Каждый рабочий день комиссара по внутренним делам Французского комитета национального освобождения (читай: временного правительства Франции) начинался с чтения шифровок от руководителей подпольных групп и наших агентов, посланных на оккупированную территорию. Голова шла кругом от обилия событий – диверсий, актов саботажа, нападений на оккупантов и ответных ударов: арестов, пыток, казней патриотов. Множество ценных сведений я передавал союзникам, делал доклады для Консультативной ассамблеи и для генерала де Голля. Часто приходилось принимать непростые и неприятные решения, о которых даже не хочется вспоминать, – в основном это случалось, когда обнаруживались тяжелые ошибки или предательство в наших рядах.

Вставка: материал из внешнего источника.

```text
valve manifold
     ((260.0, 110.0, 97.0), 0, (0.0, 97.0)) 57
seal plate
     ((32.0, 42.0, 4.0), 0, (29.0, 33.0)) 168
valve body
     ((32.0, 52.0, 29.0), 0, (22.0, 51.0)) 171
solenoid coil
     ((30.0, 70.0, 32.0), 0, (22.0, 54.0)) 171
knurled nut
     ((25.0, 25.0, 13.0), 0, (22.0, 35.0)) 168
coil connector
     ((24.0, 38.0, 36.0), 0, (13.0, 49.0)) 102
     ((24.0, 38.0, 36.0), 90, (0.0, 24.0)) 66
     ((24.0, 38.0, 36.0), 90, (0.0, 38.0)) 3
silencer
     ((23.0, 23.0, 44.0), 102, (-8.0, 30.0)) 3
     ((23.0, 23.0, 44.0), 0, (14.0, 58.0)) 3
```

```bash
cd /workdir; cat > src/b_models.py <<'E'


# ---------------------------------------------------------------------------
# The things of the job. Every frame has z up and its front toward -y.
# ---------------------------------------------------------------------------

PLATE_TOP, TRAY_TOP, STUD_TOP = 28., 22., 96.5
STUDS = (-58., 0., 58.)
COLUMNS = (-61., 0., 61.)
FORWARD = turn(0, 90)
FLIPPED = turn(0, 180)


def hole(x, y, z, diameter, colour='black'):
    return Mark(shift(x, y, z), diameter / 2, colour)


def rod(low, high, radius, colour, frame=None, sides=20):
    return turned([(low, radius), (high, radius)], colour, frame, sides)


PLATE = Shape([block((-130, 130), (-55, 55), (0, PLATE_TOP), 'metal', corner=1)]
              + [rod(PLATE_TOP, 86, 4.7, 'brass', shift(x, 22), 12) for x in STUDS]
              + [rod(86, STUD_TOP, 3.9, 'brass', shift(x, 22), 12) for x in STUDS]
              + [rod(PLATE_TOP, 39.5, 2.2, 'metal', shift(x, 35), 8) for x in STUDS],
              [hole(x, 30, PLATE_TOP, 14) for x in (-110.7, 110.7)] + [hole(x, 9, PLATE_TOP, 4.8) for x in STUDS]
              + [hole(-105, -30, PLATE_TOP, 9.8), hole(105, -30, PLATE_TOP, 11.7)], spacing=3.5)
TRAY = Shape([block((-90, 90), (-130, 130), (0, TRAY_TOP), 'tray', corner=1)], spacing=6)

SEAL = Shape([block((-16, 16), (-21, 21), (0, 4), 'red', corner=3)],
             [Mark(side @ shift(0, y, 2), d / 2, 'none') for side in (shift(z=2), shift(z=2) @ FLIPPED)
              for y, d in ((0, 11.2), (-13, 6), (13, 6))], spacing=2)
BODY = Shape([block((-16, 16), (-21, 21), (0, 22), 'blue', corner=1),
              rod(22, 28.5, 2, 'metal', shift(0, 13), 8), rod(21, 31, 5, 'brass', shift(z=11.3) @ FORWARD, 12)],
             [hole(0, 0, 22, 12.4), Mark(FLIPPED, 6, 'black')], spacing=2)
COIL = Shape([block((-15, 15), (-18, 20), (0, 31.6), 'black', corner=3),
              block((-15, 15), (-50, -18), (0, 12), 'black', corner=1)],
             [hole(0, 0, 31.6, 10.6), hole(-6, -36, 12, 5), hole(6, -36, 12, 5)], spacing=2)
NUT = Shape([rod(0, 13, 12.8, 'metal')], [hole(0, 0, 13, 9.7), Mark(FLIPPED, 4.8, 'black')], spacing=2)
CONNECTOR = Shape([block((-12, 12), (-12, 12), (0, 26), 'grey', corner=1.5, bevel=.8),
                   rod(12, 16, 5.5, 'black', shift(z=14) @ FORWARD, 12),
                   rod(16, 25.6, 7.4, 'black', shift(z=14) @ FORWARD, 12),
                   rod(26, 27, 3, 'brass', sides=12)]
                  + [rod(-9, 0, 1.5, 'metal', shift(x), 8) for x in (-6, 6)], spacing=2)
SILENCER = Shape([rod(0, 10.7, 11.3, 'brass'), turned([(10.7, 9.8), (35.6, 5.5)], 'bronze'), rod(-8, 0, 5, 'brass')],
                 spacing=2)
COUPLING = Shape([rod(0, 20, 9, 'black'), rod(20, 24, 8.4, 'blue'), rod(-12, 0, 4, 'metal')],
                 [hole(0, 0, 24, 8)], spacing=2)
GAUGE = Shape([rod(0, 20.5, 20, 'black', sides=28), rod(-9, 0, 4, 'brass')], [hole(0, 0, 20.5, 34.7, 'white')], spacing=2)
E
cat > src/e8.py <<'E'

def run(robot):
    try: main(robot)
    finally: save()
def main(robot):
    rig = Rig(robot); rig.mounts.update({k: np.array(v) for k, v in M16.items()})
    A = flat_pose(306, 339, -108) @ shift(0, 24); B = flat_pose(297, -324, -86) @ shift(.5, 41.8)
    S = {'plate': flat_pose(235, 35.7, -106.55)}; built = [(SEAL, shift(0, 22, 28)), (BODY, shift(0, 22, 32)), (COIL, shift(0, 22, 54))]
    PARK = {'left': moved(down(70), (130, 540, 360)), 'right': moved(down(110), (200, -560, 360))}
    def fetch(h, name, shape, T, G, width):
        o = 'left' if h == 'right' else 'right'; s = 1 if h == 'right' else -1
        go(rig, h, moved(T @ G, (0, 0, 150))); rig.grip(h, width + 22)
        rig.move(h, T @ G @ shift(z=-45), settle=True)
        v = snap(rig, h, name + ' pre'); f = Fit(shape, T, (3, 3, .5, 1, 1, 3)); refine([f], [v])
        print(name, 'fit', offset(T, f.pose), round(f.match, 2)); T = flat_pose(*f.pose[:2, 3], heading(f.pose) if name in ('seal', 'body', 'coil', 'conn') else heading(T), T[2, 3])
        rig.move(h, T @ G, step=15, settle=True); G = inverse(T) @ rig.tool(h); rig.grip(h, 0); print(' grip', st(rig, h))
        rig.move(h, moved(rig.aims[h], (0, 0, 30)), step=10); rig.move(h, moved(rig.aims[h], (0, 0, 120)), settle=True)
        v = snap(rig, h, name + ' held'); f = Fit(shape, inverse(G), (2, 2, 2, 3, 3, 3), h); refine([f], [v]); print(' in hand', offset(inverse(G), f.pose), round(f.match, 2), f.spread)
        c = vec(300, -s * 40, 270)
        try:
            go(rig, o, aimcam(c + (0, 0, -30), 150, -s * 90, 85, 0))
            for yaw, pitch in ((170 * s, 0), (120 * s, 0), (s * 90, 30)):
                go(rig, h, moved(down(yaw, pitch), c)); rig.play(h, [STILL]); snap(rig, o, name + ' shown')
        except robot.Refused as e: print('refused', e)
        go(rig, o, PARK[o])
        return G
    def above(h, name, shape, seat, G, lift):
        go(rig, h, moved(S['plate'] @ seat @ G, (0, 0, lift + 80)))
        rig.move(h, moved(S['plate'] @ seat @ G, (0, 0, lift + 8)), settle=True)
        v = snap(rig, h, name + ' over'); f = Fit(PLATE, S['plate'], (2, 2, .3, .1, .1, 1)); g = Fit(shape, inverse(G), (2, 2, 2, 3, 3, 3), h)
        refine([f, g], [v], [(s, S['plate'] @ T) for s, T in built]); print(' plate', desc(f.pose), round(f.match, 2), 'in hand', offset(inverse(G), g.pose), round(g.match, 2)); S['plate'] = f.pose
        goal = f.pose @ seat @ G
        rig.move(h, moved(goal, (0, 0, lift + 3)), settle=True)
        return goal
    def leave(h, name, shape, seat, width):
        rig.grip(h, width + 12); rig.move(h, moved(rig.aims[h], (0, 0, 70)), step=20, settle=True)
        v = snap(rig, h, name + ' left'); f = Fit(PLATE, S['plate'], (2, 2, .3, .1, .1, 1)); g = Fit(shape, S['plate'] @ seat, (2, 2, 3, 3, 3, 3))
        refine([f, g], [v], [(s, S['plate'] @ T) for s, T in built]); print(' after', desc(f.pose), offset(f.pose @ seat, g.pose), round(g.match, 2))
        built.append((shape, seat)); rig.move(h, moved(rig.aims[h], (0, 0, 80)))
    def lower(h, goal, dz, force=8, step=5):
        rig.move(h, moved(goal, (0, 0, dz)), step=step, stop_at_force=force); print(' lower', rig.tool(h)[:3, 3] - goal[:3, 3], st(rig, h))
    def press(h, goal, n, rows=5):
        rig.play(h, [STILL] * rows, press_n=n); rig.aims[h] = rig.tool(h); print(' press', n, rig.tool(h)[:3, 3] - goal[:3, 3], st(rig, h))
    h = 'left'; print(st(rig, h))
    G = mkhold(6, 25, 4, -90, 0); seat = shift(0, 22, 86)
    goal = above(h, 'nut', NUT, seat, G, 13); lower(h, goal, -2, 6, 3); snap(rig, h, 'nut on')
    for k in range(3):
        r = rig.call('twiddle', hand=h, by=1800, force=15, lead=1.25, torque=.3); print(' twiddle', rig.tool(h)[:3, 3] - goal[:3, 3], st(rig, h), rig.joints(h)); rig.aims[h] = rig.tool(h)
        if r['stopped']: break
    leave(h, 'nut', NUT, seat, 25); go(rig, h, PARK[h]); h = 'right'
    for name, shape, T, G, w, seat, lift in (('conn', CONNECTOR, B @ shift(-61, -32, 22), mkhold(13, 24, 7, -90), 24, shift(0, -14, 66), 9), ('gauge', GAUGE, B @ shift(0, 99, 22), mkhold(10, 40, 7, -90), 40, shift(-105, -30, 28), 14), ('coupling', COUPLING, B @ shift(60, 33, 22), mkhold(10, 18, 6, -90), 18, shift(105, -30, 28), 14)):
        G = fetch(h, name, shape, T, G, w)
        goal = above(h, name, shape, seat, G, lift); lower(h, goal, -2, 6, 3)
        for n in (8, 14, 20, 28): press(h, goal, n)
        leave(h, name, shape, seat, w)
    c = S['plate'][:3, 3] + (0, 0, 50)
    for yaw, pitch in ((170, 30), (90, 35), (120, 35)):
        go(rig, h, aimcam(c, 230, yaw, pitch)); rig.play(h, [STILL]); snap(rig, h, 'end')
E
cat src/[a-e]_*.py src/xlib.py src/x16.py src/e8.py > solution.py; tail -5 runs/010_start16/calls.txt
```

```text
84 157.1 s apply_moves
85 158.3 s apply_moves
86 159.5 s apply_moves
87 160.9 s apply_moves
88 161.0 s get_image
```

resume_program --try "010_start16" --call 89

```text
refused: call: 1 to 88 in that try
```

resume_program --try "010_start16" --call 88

Прежде я видел поле боя вокруг себя, иногда обсуждал координацию действий с другими руководителями подпольных групп, и вот теперь я видел всю битву, все Сопротивление в целом – от Нормандии до Корсики, от Бретани до Савойи. И отовсюду звучало громче всего одно слово: «Оружия!»
Что-то удавалось добыть на складах «Армии перемирия», что-то – в бою, но по-прежнему на пятерых бойцов приходились в среднем одна винтовка, одно охотничье ружье, пара пистолетов, и всё. О пулеметах и автоматах можно было только мечтать, а о зенитном вооружении даже не мечтали, хотя стервятники люфтваффе бомбили и обстреливали наши партизанские базы в Савойе и в Альпах. Мы понимали, что один килограмм взрывчатки в опытных руках мог причинить больше вреда противнику, чем пятисоткилограммовая авиабомба союзников, упавшая не туда, куда нужно, а эти промахи, особенно когда бомбы попадали на жилые кварталы, очень дорого обходились нашему Сопротивлению: мы не могли объяснить обезумевшим от горя людям, почему американцы и британцы уничтожают не немецких оккупантов, а мирных французов.
Кроме оружия, боеприпасов и взрывчатки тайная армия Сопротивления нуждалась в продовольствии, средствах связи и во многом другом. Очень часто даже отправка денег нашим подпольщикам не решала проблему – немцы внимательно следили за движением медикаментов и горючего, так необходимых партизанам.
Все это привело меня к простой мысли: моя главная задача как министра – обеспечить снабжение стремительно растущей во Франции подпольной армии всем необходимым, начиная с оружия и боеприпасов. Что нужно сделать для этого? Добраться до Уинстона Черчилля!
Заслуженные знатоки истории часто называют сэра Уинстона Черчилля самым великим англичанином в истории этой страны. Согласен ли я с такой оценкой? Скорее да, чем нет.
Вообще-то, я не склонен относиться с преувеличенным пиететом к кому-либо, это не в моем характере. Но честно признаюсь: не смея даже мечтать о встрече с Черчиллем, я испытывал жгучее желание увидеться с ним. И вовсе не для того, чтобы в ярких красках описать собственную деятельность. Нет, моя цель, мой долг состояли в том, чтобы вооружить Сопротивление. Но и любознательность, да и простое любопытство, не раз заводившее меня в дебри и даже на край гибели, тоже, признаюсь, подогревали мое желание. В фигуре Черчилля для меня было скрыто многое, очень многое – прежде всего будущее сражающейся Франции: он ограничивал, а то и сводил на нет поддержку нашего Сопротивления оружием, не говоря уж о дипломатической помощи. Политическая неразбериха, царившая изначально в нашем подполье и столь очевидная для французского национального характера, раздражала его: лавируя между Рузвельтом и Сталиным, он искал ясности, способствующей его планам, хотел держать под контролем ситуацию во Франции. Ему, по большому счету, не нужны были посредники – из этого вытекали и его прохладные отношения с де Голлем, упрямо и непреклонно отстаивавшим французский суверенитет в европейском пожаре.
Информацию о подпольных движениях он получал от своей разведки, но эти оперативные сводки носили поверхностный характер, были неточны и оставляли желать лучшего; можно предположить, что Черчилль догадывался об этом. Великий британец никогда, ни единого раза не встречался лицом к лицу с кем-либо из лидеров Сопротивления; я хотел стать первым. Ничтоже сумняшеся я лелеял надежду переубедить Черчилля и пробудить в нем симпатию к нашему делу. То был наивный план, но иногда – правда, чрезвычайно редко – как раз такие удается воплотить в жизнь.